Counterexamples
When a property doesn't hold, ImandraX doesn't just say "false" — it synthesizes a concrete counterexample: a specific input that violates the property. Counterexamples are first-class executable values that you can inspect, compute with, and use to understand exactly how your specification fails.
How counterexamples work
When you run verify (fun x -> P x) and the property P is false for some input, ImandraX's unrolling engine finds a satisfying assignment to the negation not (P x) using its built-in decision procedures. This assignment is then reflected as a concrete IML value.
let rec sum = function
| [] -> 0
| x :: xs -> x + sum xs
(* Try: is sum always non-negative? *)
verify (fun xs -> sum xs >= 0)
(* Counterexample: xs = [-1] *)The counterexample xs = [-1] is not just a diagnostic message — it's an actual IML value you can compute with.
Counterexamples as IML code
Every counterexample and instance is returned as a concrete IML definition — real executable code that defines the witness value.
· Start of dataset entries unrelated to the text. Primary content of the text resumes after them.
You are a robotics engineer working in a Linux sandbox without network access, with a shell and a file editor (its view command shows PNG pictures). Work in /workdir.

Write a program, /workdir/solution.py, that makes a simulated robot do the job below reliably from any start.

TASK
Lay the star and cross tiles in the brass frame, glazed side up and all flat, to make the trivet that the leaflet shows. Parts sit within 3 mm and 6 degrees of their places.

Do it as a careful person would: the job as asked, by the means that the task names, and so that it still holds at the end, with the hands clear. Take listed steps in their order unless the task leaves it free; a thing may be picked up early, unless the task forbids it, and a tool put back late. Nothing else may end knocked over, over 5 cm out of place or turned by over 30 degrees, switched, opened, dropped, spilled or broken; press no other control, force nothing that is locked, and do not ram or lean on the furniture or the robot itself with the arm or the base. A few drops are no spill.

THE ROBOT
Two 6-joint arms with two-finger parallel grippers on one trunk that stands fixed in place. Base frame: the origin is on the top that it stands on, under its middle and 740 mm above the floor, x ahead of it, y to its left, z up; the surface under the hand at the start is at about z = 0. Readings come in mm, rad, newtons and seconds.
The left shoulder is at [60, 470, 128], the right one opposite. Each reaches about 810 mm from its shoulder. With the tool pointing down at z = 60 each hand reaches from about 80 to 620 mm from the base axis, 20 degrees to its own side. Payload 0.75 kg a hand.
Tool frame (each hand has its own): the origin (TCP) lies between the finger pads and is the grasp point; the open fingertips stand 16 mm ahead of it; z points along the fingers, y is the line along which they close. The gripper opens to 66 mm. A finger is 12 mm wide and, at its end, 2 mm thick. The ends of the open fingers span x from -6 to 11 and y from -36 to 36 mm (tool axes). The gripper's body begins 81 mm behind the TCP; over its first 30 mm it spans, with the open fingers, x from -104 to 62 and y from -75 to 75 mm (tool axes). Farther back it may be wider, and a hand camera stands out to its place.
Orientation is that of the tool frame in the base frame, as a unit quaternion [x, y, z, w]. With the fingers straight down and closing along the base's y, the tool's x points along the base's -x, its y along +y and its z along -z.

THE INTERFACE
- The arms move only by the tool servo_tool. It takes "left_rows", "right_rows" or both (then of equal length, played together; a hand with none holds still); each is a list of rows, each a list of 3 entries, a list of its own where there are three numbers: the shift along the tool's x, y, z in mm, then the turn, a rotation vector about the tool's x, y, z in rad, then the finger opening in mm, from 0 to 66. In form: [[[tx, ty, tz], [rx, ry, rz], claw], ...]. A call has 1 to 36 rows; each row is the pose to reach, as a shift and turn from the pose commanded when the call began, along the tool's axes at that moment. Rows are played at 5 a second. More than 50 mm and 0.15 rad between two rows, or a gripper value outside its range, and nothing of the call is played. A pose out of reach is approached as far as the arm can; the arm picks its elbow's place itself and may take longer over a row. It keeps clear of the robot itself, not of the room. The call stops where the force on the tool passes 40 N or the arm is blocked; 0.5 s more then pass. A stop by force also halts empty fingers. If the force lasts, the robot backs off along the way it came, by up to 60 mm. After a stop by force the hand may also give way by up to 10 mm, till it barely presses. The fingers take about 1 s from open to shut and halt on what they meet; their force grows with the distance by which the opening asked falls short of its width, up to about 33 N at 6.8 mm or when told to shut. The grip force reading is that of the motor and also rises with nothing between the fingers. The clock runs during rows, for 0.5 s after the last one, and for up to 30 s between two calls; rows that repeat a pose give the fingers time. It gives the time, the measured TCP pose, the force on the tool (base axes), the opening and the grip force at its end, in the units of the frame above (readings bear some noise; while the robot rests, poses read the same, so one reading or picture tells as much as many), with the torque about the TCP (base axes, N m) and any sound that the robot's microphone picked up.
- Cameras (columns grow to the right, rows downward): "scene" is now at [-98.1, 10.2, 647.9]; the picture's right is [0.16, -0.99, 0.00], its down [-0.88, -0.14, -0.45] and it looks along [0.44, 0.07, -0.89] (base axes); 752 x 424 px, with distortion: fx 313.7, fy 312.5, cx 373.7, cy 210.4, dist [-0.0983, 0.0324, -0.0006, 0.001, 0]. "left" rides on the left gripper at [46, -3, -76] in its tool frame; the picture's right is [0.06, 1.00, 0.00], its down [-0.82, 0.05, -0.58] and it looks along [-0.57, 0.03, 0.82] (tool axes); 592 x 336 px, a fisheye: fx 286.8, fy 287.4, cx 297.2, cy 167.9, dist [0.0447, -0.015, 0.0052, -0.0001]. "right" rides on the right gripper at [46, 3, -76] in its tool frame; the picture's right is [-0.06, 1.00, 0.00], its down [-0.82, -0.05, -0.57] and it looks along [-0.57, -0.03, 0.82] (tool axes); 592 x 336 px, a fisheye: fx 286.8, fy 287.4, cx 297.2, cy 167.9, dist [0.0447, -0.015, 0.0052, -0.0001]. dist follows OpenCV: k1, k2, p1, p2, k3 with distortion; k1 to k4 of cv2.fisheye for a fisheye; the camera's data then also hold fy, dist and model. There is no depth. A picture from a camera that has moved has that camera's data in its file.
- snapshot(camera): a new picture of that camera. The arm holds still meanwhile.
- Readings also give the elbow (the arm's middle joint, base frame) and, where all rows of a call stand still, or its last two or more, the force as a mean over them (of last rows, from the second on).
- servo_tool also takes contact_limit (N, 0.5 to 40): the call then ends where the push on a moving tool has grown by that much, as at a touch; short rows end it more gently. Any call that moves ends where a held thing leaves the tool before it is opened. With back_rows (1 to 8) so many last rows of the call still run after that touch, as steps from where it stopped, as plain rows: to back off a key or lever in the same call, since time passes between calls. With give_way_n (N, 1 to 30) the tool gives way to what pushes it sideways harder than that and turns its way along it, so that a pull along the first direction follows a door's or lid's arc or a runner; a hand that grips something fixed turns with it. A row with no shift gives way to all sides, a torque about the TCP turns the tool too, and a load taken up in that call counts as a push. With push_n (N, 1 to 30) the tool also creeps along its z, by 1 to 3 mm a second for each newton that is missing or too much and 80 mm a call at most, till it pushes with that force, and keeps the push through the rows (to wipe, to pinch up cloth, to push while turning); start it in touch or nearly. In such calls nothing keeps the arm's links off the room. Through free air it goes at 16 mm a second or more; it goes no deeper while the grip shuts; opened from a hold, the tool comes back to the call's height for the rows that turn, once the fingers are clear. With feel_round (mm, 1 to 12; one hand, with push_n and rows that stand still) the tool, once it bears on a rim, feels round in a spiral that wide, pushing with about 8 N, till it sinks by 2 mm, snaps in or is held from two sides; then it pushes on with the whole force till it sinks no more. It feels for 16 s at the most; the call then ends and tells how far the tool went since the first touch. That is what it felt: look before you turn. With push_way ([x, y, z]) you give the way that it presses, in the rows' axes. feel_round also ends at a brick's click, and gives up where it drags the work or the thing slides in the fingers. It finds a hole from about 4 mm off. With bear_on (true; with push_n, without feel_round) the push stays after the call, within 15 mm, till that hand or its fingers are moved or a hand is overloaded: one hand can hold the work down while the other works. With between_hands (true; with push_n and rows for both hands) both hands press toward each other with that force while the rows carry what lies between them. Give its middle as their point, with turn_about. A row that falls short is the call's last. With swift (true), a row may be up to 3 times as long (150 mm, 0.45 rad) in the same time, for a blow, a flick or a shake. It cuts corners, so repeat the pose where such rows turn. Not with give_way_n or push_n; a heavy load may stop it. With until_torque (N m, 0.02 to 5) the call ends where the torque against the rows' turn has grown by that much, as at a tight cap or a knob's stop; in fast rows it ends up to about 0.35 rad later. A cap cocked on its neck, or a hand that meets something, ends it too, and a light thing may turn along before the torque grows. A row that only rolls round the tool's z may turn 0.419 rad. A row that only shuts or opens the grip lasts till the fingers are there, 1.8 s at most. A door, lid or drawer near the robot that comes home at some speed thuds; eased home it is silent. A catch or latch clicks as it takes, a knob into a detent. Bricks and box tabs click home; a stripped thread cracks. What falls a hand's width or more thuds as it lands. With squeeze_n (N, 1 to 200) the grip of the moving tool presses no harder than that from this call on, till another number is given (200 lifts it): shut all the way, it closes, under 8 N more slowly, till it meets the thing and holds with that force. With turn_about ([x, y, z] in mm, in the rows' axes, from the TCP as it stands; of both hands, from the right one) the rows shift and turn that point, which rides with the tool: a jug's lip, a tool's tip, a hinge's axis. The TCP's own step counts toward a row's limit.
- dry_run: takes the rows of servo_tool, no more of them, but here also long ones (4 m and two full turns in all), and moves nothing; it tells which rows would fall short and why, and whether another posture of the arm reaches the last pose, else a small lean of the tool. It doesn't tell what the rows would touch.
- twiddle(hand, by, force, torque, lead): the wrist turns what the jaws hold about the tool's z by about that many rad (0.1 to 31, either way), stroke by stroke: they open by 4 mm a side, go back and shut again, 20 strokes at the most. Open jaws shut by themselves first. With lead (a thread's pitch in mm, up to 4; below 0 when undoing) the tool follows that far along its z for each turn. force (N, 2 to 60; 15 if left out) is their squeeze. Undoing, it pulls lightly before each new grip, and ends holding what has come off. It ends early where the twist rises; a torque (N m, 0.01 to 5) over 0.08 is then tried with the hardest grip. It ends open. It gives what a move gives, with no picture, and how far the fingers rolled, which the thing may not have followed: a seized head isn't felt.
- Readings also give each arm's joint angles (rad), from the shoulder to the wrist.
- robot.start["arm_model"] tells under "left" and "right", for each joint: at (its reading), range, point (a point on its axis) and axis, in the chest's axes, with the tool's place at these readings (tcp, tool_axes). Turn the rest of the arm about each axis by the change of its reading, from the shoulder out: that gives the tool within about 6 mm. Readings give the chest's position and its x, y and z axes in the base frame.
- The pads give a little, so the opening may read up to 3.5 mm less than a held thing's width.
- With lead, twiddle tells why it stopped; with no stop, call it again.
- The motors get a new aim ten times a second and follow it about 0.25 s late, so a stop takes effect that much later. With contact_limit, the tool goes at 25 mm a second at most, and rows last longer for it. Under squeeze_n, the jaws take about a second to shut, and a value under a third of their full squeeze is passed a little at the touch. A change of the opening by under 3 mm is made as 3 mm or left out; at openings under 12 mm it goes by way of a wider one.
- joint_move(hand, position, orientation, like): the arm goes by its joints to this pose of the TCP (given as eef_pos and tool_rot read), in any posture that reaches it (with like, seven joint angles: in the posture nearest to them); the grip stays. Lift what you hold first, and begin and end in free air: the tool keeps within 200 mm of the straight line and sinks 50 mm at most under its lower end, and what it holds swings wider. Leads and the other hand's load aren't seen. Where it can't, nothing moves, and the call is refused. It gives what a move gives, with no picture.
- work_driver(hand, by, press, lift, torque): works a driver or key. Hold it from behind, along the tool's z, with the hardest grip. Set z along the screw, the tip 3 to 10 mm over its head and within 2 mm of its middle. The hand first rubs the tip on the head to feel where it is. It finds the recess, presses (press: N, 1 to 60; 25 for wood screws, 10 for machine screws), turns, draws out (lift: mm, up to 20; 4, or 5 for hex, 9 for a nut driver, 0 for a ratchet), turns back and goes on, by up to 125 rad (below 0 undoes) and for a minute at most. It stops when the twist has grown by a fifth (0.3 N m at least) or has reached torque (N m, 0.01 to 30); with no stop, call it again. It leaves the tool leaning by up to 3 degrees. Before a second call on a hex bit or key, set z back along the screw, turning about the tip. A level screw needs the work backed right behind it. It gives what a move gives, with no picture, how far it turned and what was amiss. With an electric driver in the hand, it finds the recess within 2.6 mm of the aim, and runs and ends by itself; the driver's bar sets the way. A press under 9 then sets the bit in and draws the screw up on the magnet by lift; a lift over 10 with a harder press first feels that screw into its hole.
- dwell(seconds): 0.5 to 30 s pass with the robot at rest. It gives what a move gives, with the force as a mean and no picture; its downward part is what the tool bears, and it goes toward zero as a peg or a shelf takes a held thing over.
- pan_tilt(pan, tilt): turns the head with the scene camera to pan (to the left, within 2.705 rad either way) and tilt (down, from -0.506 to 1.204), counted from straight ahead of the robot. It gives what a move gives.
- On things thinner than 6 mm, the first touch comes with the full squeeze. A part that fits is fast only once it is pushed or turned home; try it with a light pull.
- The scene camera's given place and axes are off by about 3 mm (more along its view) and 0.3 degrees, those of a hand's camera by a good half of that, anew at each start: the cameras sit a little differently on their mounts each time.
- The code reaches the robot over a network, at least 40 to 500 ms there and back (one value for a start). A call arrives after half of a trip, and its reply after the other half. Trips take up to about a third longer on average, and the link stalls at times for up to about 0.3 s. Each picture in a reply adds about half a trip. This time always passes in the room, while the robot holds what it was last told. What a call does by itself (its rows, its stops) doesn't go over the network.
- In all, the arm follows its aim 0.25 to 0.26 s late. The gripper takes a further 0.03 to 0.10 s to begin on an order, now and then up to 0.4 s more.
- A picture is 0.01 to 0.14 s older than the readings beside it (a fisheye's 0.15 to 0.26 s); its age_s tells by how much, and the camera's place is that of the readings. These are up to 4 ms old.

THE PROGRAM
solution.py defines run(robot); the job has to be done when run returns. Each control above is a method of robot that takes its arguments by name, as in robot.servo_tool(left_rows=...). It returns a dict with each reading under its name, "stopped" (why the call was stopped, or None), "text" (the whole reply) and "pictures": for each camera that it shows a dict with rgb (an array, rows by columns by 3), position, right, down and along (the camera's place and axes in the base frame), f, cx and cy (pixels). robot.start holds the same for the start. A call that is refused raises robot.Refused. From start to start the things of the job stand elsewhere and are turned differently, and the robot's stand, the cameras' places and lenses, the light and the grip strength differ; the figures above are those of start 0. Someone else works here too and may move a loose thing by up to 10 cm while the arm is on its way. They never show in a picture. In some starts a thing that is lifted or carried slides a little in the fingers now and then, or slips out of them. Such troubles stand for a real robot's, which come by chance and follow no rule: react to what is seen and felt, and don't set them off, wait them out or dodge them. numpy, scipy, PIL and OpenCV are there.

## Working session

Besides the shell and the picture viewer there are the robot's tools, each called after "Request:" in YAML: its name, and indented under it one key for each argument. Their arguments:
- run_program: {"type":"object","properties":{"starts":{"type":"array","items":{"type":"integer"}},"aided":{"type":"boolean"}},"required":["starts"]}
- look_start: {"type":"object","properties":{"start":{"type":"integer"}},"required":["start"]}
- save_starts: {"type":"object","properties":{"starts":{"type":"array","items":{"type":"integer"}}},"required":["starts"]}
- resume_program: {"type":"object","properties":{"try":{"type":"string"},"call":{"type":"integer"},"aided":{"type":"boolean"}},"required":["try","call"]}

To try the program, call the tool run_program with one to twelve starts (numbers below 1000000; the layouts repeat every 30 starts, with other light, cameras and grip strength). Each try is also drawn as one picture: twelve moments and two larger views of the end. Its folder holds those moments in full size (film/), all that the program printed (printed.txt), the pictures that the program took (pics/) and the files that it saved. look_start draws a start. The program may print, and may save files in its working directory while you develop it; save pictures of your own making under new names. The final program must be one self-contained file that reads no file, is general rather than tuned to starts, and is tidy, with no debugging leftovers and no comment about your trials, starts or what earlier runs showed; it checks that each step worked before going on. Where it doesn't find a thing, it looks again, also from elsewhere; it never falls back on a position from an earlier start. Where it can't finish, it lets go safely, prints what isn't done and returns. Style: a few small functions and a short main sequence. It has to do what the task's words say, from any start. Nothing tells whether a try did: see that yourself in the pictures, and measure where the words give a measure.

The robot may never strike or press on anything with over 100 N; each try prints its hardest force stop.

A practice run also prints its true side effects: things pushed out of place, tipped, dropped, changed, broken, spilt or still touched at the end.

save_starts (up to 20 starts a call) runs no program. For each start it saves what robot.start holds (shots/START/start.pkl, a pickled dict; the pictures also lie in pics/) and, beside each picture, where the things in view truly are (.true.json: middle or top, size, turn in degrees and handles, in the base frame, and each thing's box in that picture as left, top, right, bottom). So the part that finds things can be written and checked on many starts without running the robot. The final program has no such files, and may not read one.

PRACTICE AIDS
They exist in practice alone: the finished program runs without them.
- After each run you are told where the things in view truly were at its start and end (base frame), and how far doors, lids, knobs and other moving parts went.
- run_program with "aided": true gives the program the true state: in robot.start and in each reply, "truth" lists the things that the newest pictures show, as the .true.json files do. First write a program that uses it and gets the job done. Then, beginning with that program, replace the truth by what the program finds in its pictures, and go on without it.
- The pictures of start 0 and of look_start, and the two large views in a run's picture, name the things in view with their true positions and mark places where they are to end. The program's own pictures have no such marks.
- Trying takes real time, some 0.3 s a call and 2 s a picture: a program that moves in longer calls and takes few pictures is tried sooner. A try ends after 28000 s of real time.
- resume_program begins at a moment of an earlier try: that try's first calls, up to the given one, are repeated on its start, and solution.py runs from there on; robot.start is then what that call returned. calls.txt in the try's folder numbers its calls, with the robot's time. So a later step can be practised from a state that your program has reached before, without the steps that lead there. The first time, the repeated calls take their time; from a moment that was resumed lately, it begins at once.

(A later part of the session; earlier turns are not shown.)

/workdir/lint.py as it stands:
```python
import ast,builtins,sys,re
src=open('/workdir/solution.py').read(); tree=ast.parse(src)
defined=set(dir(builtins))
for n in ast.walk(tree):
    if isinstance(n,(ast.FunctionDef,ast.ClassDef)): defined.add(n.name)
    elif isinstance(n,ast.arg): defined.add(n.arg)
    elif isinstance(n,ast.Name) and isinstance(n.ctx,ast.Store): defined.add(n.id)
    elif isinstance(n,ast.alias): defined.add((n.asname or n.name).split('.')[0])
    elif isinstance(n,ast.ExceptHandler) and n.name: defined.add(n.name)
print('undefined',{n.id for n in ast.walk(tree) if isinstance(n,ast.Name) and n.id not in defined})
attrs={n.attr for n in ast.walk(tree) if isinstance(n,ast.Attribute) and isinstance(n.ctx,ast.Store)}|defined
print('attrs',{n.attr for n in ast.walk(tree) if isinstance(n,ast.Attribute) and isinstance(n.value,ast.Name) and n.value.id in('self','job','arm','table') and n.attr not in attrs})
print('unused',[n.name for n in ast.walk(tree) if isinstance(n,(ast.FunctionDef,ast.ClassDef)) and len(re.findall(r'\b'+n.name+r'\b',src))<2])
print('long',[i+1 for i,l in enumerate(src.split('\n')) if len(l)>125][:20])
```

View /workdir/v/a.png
You can use eval to compute with it:
verify (fun x -> x * x <> 144)
(* Counterexample: x = 12 *)
(* Use eval to compute with the counterexample *)
eval CX.x (* 12 *)
eval CX.x * CX.x (* 144 *)This is invaluable for debugging: you can trace through your function with the counterexample input to understand why the property fails.
Working with counterexamples in VS Code
In the VS Code extension, counterexamples and instances come with interactive controls:
- Copy — Copies the IML definition of the counterexample value into your buffer as a module. You can then use
evalto compute with these values alongside your other definitions. - Interact — Opens a REPL session where you can compute with the counterexample value and all your other definitions interactively. This lets you explore the counterexample by calling your functions on it, inspecting intermediate values, and understanding exactly how the property fails.
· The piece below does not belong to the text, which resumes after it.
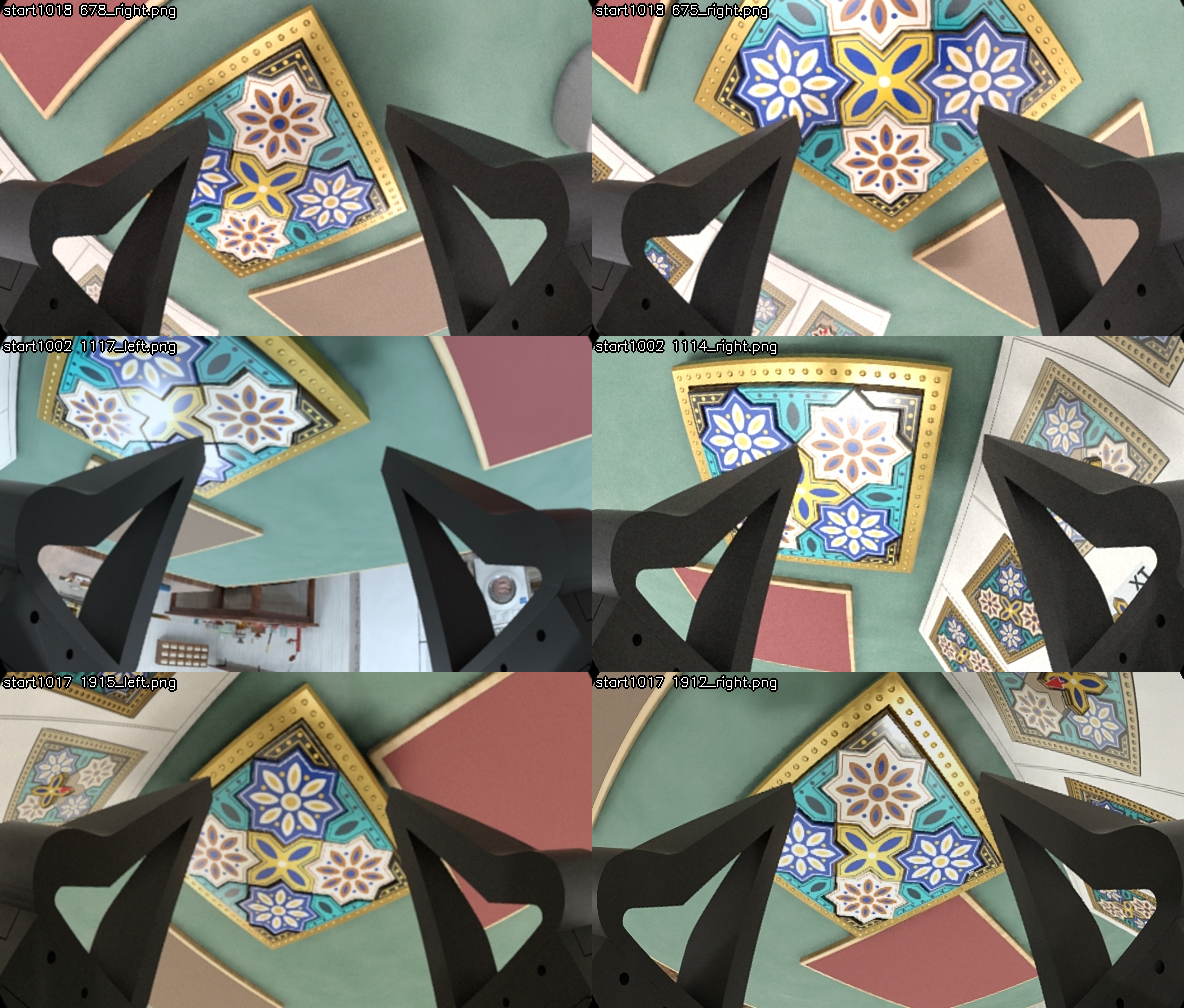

This workflow — find a counterexample, interact with it, understand the failure, fix the specification or code — is at the heart of productive ImandraX development.
Counterexamples with structured data
Counterexamples work with any IML type — records, algebraic datatypes, lists, nested structures:
type order = {
price : real;
quantity : int;
side : Buy | Sell;
}
verify (fun (o : order) ->
o.quantity > 0 ==> o.price *. Real.of_int o.quantity > 0.0)
(* Counterexample: o = { price = -1.0; quantity = 1; side = Buy } *)The counterexample reveals a missing assumption: we didn't require price > 0.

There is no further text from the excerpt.